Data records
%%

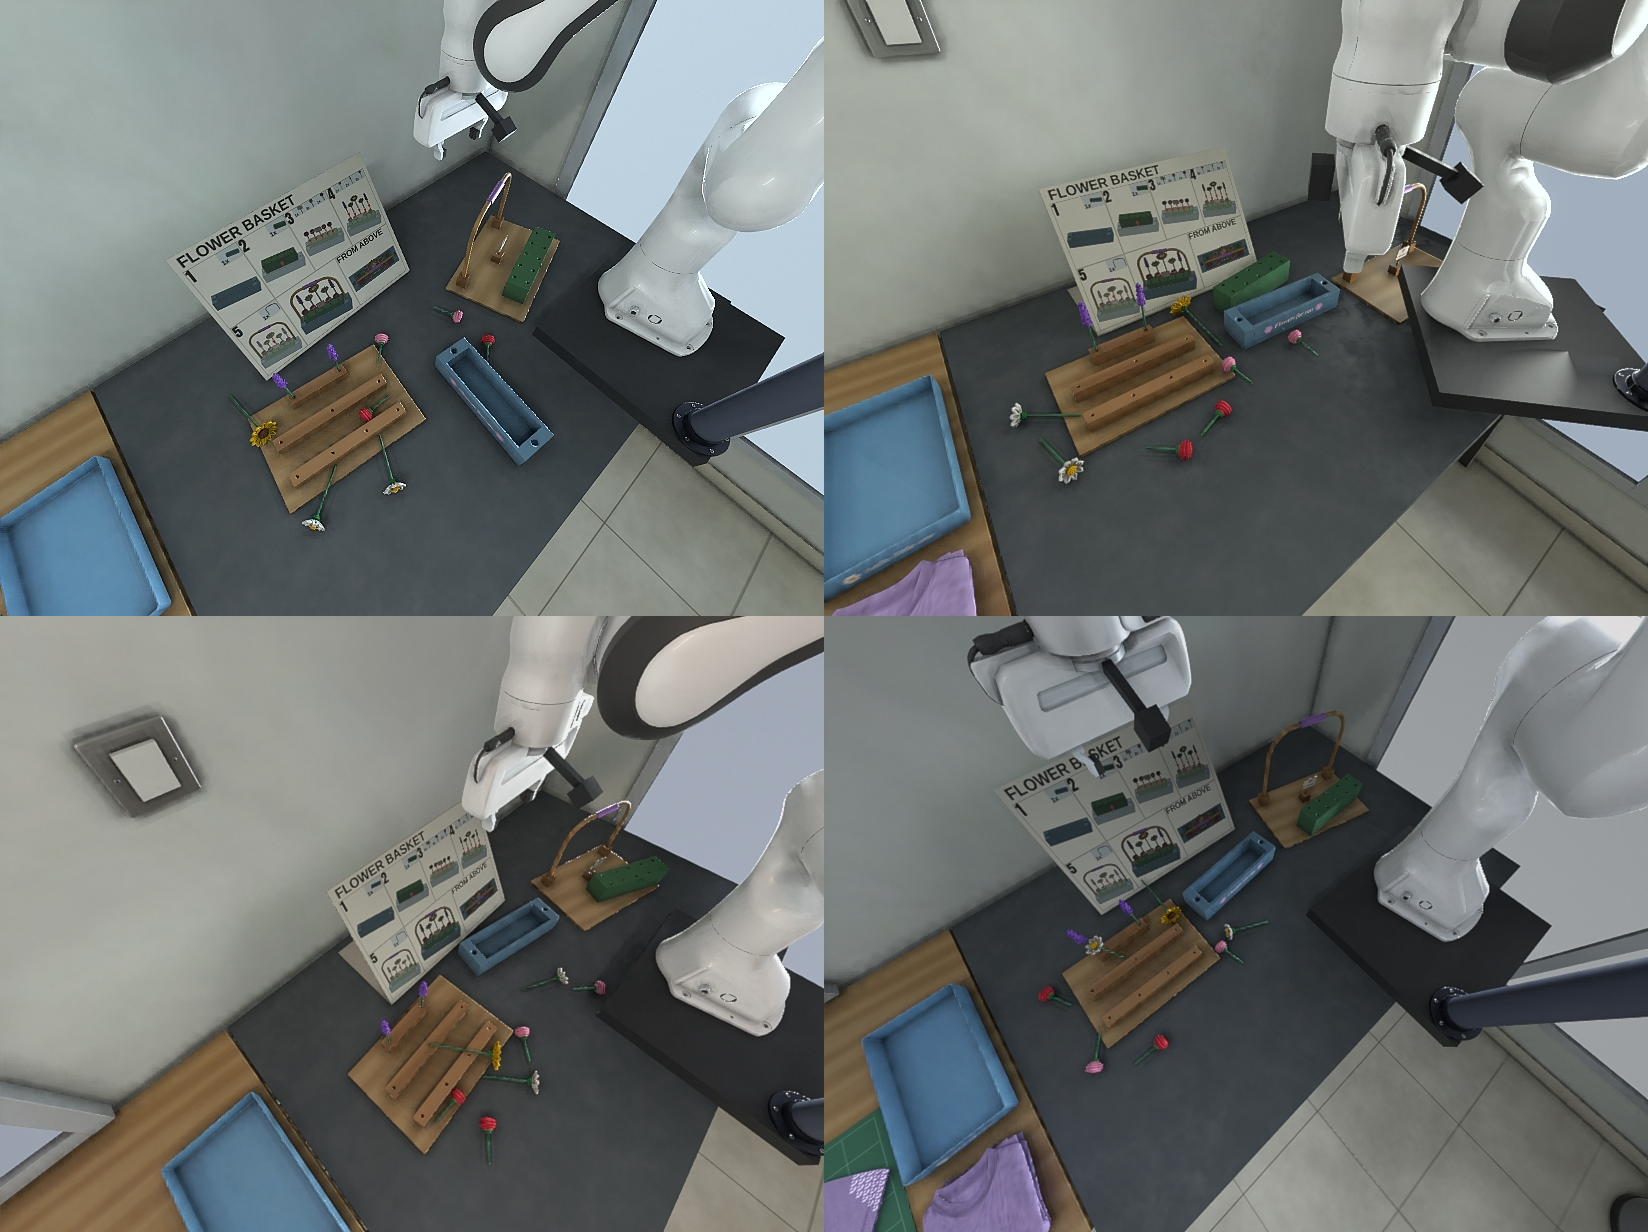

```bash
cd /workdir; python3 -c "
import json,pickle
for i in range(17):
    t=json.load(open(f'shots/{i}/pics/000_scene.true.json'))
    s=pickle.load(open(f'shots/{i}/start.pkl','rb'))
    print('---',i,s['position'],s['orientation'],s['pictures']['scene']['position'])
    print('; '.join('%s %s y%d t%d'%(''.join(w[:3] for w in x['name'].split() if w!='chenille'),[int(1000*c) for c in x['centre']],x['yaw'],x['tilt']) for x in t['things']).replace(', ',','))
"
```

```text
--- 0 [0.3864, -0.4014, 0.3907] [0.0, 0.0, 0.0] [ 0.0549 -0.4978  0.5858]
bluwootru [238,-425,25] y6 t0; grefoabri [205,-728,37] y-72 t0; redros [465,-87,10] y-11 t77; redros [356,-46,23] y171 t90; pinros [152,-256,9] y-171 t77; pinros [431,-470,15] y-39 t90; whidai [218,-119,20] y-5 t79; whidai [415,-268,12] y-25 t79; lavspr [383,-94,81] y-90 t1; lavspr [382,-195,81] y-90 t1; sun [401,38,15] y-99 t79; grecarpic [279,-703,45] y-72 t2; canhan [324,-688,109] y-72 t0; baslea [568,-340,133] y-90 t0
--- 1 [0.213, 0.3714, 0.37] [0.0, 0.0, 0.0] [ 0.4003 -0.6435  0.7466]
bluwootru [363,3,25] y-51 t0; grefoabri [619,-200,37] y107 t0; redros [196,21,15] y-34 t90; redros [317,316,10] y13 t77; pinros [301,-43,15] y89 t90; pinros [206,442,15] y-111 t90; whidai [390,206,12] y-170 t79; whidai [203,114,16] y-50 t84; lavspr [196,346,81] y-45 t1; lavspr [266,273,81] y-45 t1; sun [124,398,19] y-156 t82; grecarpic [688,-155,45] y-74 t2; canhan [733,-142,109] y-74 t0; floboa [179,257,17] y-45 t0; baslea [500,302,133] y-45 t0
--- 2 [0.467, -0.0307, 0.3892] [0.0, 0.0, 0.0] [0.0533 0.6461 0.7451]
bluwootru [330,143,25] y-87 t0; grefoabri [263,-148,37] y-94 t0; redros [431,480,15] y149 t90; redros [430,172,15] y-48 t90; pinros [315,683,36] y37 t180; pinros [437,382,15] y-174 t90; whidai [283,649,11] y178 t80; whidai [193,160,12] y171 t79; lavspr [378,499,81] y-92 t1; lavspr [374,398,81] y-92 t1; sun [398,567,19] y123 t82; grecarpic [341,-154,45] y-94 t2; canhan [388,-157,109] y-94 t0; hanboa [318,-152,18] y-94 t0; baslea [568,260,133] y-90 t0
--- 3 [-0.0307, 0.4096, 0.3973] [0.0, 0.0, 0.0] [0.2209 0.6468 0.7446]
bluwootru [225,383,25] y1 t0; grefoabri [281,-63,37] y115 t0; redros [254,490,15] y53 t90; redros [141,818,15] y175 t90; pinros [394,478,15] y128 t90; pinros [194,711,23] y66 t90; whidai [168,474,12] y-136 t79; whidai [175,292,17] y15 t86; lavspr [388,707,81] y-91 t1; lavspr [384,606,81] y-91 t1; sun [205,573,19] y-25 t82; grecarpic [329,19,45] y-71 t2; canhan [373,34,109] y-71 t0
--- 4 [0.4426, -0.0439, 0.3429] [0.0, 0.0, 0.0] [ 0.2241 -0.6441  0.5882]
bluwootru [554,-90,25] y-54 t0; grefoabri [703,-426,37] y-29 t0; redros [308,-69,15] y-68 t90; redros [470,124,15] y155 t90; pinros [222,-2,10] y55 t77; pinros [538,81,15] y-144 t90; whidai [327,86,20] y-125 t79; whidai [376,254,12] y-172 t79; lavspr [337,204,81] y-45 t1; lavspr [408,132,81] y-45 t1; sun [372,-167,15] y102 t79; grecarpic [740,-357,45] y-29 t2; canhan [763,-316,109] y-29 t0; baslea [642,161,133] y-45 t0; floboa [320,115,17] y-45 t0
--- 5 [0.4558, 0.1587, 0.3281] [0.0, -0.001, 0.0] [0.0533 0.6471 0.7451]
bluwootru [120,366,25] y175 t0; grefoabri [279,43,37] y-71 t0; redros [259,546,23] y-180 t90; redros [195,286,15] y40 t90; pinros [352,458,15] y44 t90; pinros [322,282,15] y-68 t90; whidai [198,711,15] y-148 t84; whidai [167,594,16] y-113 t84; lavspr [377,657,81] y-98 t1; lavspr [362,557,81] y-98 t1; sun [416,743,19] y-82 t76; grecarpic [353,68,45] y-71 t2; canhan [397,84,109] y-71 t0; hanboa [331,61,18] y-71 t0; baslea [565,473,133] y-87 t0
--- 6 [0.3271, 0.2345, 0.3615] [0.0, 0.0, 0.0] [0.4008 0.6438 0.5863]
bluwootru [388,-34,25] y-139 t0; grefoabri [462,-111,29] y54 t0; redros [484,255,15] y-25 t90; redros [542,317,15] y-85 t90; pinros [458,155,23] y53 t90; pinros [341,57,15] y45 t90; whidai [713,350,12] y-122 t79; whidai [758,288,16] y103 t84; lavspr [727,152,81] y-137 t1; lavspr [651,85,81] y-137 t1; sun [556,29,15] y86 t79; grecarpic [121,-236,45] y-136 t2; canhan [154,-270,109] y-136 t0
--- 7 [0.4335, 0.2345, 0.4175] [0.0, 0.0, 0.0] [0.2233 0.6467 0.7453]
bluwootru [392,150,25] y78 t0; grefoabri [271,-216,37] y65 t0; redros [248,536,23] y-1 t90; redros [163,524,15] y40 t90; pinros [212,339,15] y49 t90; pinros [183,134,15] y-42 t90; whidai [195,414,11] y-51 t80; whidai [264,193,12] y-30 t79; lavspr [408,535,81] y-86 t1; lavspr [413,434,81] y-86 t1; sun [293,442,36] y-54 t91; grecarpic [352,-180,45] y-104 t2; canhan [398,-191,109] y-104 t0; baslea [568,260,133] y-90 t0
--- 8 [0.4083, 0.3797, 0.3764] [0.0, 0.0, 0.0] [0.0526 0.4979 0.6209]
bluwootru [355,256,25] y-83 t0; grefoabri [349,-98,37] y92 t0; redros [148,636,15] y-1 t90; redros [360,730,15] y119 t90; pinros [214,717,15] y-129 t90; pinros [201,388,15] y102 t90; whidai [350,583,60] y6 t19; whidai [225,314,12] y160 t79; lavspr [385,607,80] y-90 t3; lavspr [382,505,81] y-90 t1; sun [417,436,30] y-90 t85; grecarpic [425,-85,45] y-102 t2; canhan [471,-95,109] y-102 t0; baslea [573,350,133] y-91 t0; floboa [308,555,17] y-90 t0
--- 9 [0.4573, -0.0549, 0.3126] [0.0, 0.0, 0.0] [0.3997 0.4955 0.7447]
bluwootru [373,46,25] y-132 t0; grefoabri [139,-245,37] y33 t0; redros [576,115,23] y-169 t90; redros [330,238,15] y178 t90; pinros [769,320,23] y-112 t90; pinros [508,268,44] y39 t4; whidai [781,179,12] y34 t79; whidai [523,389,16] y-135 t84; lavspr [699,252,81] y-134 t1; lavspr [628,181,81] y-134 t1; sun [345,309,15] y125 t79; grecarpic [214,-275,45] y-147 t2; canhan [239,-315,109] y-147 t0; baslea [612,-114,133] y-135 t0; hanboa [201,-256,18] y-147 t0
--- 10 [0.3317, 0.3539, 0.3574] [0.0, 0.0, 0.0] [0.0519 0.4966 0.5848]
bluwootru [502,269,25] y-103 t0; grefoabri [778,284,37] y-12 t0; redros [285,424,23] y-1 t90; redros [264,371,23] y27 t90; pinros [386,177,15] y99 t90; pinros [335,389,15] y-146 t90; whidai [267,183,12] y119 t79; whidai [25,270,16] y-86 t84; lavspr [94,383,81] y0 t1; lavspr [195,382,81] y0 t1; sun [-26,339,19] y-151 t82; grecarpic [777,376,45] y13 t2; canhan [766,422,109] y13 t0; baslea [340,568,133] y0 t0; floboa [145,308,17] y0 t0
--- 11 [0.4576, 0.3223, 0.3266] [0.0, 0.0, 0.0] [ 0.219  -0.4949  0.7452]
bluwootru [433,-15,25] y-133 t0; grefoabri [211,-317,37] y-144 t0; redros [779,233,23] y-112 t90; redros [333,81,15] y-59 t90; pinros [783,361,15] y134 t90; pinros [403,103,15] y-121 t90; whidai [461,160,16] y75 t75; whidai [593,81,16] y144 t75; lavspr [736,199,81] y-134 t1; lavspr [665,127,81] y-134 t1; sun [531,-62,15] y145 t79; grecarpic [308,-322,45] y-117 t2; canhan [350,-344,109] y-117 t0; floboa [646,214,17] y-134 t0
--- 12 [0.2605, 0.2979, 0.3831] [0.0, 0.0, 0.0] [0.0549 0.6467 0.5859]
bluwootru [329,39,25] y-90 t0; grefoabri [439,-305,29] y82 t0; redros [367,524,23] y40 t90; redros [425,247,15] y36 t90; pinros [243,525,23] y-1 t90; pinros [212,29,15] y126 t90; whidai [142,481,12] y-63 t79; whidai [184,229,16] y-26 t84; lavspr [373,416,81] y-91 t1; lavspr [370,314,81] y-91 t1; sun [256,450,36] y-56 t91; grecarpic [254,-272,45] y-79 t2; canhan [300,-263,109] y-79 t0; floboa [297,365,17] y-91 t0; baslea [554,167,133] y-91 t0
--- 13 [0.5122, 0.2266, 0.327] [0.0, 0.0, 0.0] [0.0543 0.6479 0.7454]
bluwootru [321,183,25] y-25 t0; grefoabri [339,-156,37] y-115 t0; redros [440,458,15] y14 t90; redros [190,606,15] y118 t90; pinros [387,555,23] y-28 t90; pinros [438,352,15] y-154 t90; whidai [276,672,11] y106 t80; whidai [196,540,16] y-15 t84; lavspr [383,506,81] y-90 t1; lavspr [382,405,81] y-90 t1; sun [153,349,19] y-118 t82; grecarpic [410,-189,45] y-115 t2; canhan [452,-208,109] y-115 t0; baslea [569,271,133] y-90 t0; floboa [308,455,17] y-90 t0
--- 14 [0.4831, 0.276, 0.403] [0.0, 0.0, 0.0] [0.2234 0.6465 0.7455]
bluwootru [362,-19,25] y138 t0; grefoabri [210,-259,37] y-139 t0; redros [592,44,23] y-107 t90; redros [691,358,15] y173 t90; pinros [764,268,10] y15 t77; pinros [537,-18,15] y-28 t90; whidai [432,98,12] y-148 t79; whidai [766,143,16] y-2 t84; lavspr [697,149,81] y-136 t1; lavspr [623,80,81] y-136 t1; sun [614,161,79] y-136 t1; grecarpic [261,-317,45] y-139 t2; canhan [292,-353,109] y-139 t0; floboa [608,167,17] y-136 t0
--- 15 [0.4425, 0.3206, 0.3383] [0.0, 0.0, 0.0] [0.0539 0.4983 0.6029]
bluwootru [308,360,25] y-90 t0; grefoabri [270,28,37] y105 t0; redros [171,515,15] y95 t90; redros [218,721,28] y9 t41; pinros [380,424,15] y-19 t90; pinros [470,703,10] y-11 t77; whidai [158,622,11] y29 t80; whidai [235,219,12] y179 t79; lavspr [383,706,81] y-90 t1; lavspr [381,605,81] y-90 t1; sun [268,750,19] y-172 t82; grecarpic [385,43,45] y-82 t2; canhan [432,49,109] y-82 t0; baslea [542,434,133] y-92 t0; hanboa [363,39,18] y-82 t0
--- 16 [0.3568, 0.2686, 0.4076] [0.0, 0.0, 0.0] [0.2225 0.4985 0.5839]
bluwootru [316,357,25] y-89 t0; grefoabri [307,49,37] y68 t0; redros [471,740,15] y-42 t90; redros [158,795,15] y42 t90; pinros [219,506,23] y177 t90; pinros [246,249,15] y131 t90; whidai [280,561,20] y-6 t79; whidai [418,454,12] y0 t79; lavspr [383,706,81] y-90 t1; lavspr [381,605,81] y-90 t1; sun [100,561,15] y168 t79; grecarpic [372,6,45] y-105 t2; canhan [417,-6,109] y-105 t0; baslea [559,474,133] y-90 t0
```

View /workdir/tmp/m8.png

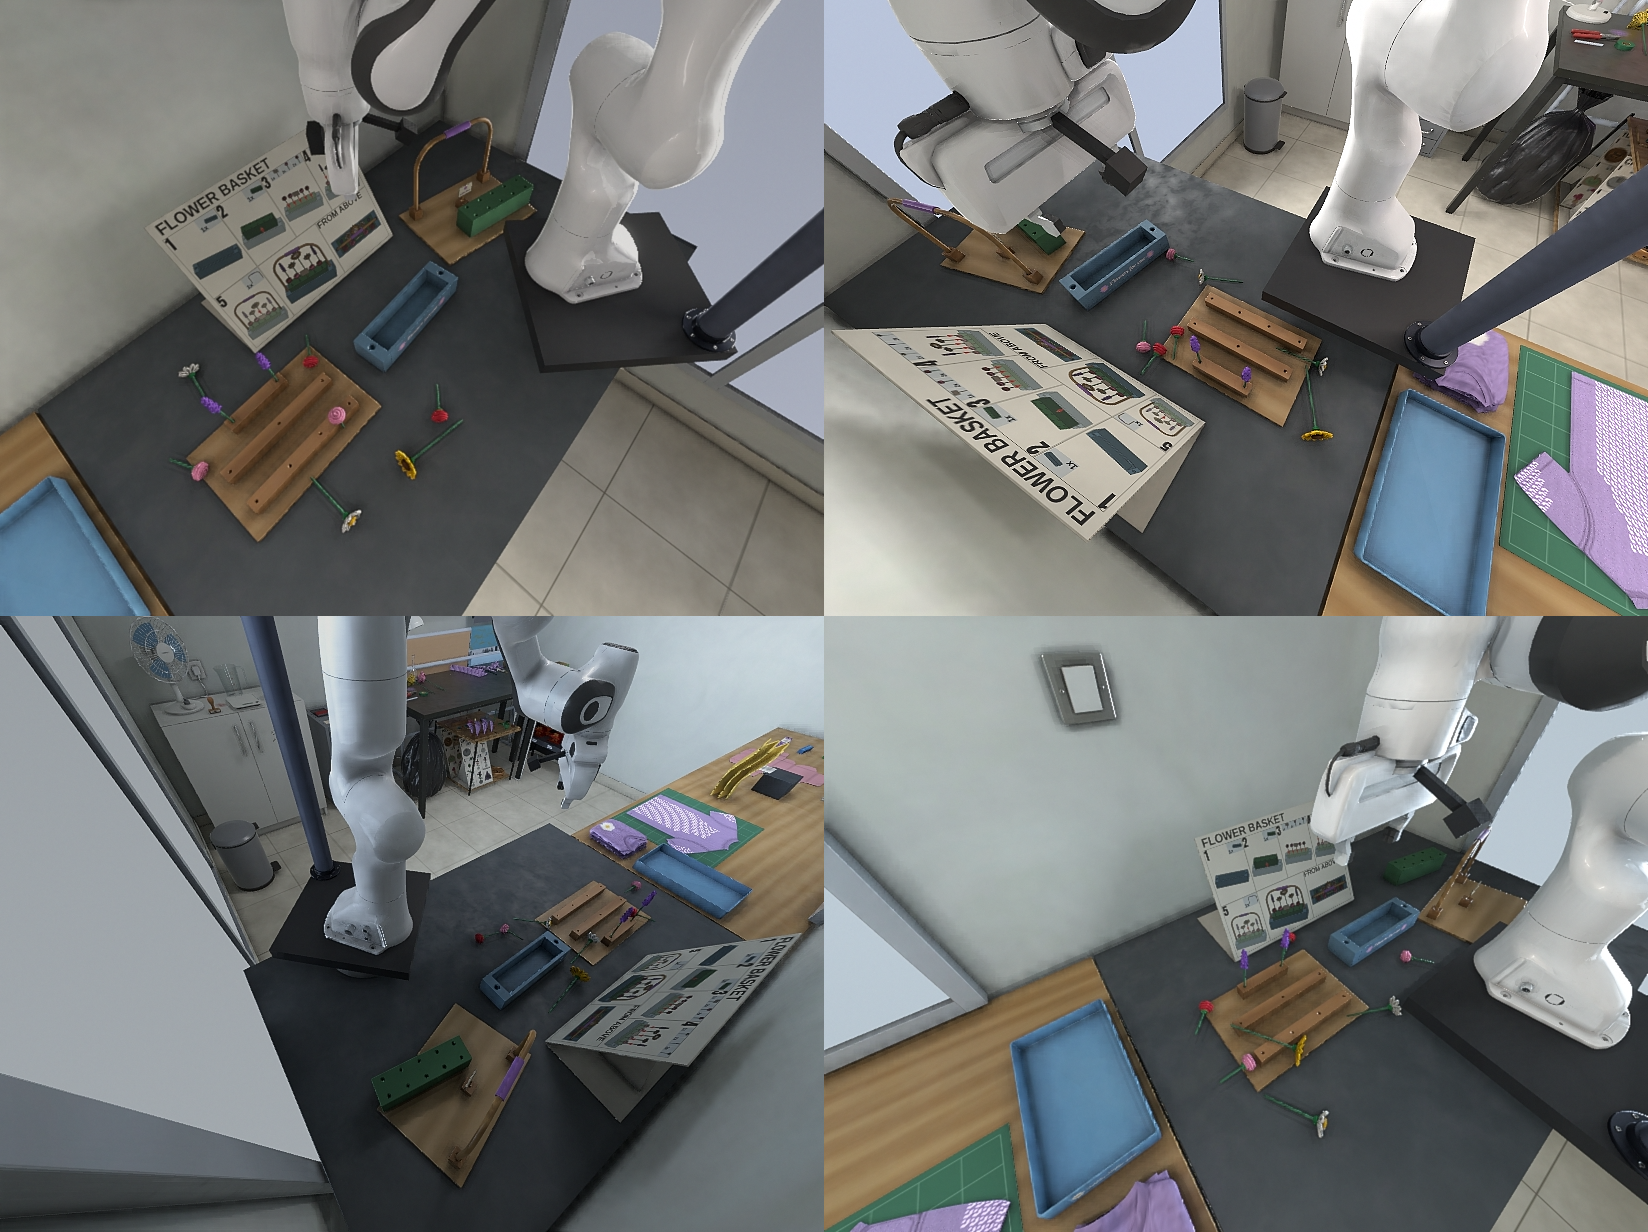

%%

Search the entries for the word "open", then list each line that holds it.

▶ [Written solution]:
    t=json.load(open(f'shots/{i}/pics/000_scene.true.json'))
    s=pickle.load(open(f'shots/{i}/start.pkl','rb'))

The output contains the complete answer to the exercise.